I proposed to Mr. M. to write to you, but he observed that you knew his sentiments so perfectly from a former conference, that it was unnecessary.  As to the preparing anything, I must decline it, to avoid suspicions (which were pretty strong in some quarters on the late occasion), and because there remains still (after their late loss) a mass of talents in Kentucky sufficient for every purpose.  The only object of the present communication is to procure a concert in the general plan of action.  [as it is extremely desirable that Virginia and Kentucky should pursue the same track on this occasion]  Besides, how could you better while away the road from hence to Kentucky, than in meditating this very subject, and preparing something yourself, than whom nobody will do it better.  The loss of your brother, and the visit of the apostle Marshall to Kentucky, excite anxiety.  However, we doubt not that his poisons will be effectually counterworked.  Wishing you a pleasant journey and happy return, I am with great and sincere esteem, dear Sir, your affectionate friend and servant.




To James Madison.
Monticello, November 22, 1799.

Dear Sir

I have never answered your letter by Mr.
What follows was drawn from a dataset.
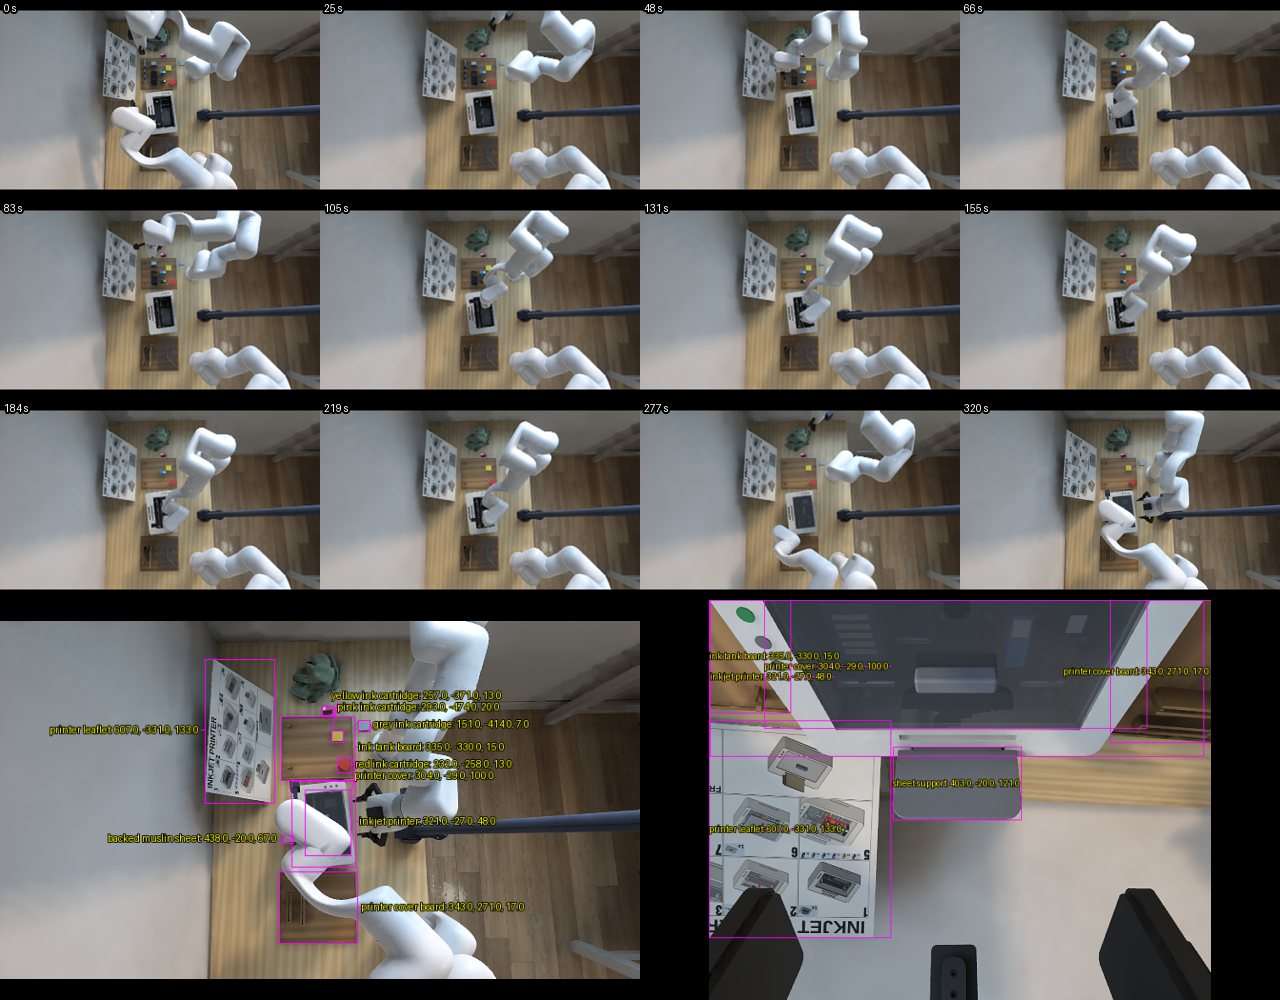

Polk, because I expected to have paid you a visit.  This has been prevented by various causes, till yesterday.  That being the day fixed for the departure of my daughter Eppes, my horses were ready for me to have set out to see you.  An accident postponed her departure to this day, and my visit also.  But Colonel Monroe dined with me yesterday, and on my asking his commands for you, he entered into the subject of the visit and dissuaded it entirely, founding the motives on the espionage of the little wretch in Charlottesville who would make it a subject of some political slander, and perhaps of some political injury.  I have yielded to his representations, and therefore shall not have the pleasure of seeing you till my return from Philadelphia.  I regret it sincerely, not only on motives of attention, but of affairs.  Some late circumstances changing considerably the aspect of our situation, must affect the line of conduct to be observed.  I regret it the more too, because from the commencement of the ensuing session, I shall trust the post offices with nothing confidential, persuaded that during the ensuing twelve months they will lend their inquisitorial aid to furnish matter for newspapers.  I shall send you as usual printed communications, without saying anything confidential on them.  You will of course understand the cause.

In your new station let me recommend to you the jury system :  as also the restoration of juries in the court of chancery, which a law not long since repealed, because “the trial by jury is troublesome and expensive.”  If the reason be good, they should abolish it at common law also.  If Peter Carr is elected in the room of W.N. he will undertake the proposing this business, and only need your support.  If he is not elected, I hope you will get it done otherwise.  My best respects to Mrs. Madison, and affectionate salutations to yourself.